The problem was that there were two .htaccess files. One in the top level, that contains most of the configuration and one in sites/default/files, which is security related (avoid execution of php files and similar) and contains just this:

SetHandler Drupal_Security_Do_Not_Remove_See_SA_2006_006
Options None
Options +FollowSymLinks

Now the difference seems to be that in Apache, both files seem to be combined (the one in sites/default/files inherits everything from the top-level one). This does not happen with the ISAPI_Rewrite module that seems to handle the Apache/IIS .htaccess compatibily.

I fixed this by copying the content of the top-level directly into the file in sites/default/files, below the existing content. Additionally, I had to change the RewriteBase so that it included the index.php file in the correct directory.

The header of the changed .htaccess file now looks like this:

# From the original .htaccess file, do not remove.

SetHandler Drupal_Security_Do_Not_Remove_See_SA_2006_006
Options None
Options +FollowSymLinks

#
# Apache/PHP/Drupal settings:
# (copied from /.htaccess)
#

Content of the top level .htaccess file here comes here...
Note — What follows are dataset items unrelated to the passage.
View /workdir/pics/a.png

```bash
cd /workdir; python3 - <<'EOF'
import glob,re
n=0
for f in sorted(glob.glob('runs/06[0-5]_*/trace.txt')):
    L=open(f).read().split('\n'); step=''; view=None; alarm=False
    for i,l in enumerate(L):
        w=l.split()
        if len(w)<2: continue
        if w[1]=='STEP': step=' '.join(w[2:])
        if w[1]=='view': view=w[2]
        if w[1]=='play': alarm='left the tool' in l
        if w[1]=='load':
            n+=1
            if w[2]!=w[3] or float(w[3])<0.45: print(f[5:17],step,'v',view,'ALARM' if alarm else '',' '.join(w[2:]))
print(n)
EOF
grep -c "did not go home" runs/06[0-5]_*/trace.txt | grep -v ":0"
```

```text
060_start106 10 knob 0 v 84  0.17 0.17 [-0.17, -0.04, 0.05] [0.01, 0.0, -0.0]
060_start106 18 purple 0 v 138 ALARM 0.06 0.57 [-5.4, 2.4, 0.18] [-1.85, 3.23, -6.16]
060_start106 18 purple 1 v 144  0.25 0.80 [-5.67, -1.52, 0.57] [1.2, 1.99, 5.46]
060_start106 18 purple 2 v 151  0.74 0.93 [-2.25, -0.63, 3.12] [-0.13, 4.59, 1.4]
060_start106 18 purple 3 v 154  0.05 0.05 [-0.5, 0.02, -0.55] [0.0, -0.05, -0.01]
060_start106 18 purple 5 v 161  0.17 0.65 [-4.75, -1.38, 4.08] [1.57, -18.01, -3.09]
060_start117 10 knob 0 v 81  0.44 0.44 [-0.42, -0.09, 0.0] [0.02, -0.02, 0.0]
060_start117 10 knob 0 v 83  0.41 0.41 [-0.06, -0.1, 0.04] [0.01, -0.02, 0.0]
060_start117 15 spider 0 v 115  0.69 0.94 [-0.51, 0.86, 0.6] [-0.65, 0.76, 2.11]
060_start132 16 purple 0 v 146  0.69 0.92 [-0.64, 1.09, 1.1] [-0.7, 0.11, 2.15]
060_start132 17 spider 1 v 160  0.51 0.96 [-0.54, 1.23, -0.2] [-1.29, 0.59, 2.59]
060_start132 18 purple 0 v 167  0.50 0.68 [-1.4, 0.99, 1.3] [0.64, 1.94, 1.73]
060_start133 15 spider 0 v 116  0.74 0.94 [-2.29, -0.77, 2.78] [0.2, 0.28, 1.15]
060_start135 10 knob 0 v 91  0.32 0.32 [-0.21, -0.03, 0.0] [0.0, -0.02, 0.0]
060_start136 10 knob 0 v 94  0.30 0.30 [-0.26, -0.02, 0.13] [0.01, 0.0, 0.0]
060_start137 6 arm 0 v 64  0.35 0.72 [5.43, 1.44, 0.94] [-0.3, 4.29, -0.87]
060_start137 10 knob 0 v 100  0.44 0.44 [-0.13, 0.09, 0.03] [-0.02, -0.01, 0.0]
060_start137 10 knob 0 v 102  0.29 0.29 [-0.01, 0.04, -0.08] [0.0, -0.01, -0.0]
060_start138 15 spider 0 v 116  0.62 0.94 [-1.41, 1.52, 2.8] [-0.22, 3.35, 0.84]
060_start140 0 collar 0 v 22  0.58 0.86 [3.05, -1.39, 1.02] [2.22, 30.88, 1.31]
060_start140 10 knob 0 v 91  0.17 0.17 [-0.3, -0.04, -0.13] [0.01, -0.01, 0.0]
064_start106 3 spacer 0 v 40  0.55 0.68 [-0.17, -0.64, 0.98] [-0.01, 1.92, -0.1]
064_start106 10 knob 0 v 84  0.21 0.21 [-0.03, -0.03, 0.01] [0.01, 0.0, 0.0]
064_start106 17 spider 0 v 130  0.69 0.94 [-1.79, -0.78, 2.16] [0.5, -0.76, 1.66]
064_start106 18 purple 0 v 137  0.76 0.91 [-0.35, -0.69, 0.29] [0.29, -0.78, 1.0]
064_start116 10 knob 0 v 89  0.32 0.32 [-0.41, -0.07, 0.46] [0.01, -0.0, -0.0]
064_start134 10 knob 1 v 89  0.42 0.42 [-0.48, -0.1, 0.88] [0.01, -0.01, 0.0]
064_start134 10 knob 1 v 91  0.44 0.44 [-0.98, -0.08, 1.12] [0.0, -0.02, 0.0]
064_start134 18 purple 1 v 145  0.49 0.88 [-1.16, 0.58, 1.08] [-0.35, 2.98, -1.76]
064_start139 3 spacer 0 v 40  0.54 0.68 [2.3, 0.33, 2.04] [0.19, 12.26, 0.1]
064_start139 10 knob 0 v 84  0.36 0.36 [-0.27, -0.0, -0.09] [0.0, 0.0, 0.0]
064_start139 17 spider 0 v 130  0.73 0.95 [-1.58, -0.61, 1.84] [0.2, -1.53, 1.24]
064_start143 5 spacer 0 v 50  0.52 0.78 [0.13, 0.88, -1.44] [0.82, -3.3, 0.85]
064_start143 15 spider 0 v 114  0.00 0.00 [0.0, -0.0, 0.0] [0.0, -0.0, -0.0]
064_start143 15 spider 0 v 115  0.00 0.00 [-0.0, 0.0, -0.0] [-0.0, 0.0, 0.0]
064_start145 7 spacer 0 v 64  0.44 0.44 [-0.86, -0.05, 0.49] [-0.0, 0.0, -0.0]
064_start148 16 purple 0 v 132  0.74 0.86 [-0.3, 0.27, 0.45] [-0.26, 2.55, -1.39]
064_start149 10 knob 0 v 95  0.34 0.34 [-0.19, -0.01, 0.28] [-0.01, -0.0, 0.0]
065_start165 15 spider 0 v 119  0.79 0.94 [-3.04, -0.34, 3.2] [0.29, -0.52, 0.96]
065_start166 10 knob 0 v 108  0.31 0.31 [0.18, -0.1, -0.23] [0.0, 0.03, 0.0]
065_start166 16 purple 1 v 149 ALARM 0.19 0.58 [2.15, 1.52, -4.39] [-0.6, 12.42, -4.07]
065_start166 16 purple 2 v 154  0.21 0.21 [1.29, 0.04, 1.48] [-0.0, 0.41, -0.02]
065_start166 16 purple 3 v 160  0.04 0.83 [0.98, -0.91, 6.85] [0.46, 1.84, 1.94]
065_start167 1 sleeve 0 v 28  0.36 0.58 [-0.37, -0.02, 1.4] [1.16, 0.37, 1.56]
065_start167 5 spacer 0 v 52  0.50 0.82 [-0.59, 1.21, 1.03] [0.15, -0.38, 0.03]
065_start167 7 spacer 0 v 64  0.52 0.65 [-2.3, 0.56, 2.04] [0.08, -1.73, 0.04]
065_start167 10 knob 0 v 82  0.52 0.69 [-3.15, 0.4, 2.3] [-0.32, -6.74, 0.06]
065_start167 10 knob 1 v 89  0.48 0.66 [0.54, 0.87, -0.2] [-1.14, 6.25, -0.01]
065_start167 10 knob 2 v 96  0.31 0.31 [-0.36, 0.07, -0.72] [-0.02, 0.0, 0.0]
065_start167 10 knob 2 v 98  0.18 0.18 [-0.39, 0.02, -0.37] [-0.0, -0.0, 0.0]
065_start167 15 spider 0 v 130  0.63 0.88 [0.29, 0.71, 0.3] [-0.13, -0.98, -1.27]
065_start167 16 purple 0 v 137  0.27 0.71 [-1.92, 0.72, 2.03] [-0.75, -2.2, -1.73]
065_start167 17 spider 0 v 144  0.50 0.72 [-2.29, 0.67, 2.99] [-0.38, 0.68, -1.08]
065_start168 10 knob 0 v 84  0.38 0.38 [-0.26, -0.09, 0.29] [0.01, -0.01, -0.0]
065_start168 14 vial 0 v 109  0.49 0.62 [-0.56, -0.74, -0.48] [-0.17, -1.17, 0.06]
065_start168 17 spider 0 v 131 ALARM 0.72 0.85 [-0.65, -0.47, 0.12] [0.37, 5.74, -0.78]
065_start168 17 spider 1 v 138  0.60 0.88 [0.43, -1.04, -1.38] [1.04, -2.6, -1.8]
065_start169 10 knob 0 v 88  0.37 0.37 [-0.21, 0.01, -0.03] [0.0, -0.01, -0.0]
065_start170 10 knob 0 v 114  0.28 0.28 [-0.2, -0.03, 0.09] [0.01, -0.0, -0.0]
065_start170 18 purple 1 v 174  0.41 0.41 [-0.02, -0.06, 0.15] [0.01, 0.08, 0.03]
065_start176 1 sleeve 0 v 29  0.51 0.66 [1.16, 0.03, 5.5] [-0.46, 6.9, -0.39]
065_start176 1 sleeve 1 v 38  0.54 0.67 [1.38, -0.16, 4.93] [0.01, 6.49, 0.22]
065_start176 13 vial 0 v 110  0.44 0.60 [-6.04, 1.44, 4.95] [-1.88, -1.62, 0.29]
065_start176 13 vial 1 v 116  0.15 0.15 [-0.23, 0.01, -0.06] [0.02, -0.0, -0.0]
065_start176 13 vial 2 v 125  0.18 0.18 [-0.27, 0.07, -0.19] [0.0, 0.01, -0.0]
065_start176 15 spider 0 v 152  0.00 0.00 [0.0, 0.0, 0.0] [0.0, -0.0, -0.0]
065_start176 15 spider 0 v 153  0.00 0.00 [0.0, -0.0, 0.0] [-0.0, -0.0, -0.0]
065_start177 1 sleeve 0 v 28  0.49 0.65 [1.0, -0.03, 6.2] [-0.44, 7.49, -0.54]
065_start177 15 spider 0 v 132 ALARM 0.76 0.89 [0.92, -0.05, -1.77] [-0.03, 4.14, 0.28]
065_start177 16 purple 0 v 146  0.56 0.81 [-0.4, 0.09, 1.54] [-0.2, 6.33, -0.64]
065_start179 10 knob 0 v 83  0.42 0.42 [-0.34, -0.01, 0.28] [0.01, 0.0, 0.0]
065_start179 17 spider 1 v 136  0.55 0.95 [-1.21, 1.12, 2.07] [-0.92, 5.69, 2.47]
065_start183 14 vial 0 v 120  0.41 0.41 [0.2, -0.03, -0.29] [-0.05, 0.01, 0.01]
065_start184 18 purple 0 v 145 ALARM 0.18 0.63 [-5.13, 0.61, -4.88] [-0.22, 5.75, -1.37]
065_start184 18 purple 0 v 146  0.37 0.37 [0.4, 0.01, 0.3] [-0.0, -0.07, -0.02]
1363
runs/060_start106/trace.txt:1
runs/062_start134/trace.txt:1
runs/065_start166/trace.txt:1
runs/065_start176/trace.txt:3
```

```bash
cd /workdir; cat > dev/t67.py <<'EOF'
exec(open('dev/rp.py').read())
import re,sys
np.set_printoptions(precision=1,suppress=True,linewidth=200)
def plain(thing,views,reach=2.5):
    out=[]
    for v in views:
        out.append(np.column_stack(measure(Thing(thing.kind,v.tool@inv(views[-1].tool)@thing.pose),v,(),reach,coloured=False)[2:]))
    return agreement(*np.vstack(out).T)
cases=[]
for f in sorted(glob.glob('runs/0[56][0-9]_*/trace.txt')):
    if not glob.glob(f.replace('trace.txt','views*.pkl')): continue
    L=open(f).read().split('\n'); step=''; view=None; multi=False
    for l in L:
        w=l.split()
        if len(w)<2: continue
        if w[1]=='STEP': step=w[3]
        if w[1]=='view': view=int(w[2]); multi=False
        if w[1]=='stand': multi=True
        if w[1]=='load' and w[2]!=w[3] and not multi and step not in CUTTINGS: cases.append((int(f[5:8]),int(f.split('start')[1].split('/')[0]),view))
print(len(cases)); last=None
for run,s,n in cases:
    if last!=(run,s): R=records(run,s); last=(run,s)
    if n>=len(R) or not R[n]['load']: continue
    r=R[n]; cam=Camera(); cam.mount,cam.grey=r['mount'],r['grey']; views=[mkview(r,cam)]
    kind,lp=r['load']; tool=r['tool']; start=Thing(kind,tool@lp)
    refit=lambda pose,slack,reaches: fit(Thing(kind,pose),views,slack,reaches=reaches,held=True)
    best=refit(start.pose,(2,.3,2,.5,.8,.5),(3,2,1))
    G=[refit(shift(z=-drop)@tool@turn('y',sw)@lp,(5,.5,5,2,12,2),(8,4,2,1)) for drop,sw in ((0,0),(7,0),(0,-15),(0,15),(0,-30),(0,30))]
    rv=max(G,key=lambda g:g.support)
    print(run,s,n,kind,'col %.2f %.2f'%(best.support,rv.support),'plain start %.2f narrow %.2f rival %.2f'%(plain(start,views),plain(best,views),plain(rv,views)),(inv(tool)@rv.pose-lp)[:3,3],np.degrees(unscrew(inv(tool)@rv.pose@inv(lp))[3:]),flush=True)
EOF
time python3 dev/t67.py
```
And the part that I changed now looks like this:

# Modify the RewriteBase if you are using Drupal in a subdirectory or in a
# VirtualDocumentRoot and the rewrite rules are not working properly.
# For example if your site is at http://example.com/drupal uncomment and
# modify the following line:
RewriteBase /YOURFOLDERHERE

So when Drupal is installed in a sub directory, insert your folder name. If not, you can leave this part commented out.

I found this thanks to the (unecessarly long) blog post at http://www.caspianit.co.uk/imagecache-wrong-path/

Note: Simply deleting the .htaccess file in sites/default/files did work too, however, that removes the security relevant SetHandler setting. I however doubt this has any effect in IIS anyway...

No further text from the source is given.